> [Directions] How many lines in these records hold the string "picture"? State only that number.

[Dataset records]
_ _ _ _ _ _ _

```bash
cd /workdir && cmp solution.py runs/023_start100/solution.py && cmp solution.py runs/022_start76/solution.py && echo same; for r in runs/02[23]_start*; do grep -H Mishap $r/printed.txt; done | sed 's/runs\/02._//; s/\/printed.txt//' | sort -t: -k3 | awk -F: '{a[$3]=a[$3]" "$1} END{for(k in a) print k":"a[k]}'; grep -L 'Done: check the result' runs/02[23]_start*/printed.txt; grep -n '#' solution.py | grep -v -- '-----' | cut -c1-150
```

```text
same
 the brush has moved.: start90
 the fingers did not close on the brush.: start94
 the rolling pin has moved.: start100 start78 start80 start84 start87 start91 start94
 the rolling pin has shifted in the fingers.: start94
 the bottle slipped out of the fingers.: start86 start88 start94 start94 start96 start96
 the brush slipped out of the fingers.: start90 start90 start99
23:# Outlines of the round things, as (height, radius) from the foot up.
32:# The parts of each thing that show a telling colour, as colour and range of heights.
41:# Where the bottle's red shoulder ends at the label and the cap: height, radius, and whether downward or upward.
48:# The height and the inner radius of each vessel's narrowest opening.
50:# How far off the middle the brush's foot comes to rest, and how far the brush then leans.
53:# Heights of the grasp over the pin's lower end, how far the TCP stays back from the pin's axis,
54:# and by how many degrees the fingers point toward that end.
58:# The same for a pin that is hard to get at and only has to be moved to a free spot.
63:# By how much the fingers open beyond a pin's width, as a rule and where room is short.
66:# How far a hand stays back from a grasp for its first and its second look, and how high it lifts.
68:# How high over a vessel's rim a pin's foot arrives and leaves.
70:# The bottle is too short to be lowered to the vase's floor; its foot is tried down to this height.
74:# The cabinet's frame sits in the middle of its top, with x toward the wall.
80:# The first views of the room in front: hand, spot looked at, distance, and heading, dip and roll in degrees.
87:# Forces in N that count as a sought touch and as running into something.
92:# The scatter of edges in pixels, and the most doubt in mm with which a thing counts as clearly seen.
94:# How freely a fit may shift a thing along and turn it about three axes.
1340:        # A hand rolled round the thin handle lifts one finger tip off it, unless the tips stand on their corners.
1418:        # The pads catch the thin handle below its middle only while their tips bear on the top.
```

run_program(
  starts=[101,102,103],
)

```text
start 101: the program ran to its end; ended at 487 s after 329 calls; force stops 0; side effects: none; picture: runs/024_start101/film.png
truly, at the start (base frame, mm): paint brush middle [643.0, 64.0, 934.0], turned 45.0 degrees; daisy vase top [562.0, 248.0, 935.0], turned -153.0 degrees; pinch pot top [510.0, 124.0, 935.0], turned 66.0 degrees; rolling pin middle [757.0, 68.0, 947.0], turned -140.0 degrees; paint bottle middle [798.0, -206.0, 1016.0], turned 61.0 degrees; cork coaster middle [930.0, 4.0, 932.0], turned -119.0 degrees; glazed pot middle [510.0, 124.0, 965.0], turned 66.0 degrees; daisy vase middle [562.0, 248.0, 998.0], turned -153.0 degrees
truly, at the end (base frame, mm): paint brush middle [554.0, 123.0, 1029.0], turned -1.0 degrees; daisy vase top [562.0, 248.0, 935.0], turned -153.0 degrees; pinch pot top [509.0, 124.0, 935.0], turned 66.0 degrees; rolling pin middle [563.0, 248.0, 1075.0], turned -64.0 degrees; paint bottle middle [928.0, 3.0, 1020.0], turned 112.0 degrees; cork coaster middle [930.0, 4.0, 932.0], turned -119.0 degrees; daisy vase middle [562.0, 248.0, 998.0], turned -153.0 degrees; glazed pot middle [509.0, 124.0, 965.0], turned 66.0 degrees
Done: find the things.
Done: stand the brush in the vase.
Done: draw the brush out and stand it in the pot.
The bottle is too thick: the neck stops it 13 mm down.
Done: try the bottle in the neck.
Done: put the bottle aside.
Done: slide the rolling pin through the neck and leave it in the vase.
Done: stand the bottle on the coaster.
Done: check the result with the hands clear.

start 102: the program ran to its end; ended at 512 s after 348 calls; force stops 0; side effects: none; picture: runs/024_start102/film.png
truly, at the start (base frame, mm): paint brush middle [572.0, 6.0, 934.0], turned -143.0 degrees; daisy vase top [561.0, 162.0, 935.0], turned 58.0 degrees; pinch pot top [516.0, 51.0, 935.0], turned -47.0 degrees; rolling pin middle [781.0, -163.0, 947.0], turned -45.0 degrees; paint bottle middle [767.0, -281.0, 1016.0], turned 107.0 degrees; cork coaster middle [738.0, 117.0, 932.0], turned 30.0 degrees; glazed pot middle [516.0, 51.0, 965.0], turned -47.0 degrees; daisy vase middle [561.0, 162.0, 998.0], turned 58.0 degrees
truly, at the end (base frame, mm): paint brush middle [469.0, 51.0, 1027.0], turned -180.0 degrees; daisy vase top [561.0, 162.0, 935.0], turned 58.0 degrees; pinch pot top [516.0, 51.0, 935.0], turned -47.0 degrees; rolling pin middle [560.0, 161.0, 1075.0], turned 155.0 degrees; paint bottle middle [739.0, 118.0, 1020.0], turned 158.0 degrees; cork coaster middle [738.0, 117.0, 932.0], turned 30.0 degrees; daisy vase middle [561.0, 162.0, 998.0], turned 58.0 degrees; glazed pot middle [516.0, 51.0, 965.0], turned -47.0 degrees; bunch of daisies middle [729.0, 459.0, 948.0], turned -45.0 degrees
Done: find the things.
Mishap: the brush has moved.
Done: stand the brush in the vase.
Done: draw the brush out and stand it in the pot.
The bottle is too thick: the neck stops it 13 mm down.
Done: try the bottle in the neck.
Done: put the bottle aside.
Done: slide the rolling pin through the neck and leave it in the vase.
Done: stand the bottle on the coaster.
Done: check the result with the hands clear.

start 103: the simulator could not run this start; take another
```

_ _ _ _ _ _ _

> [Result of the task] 2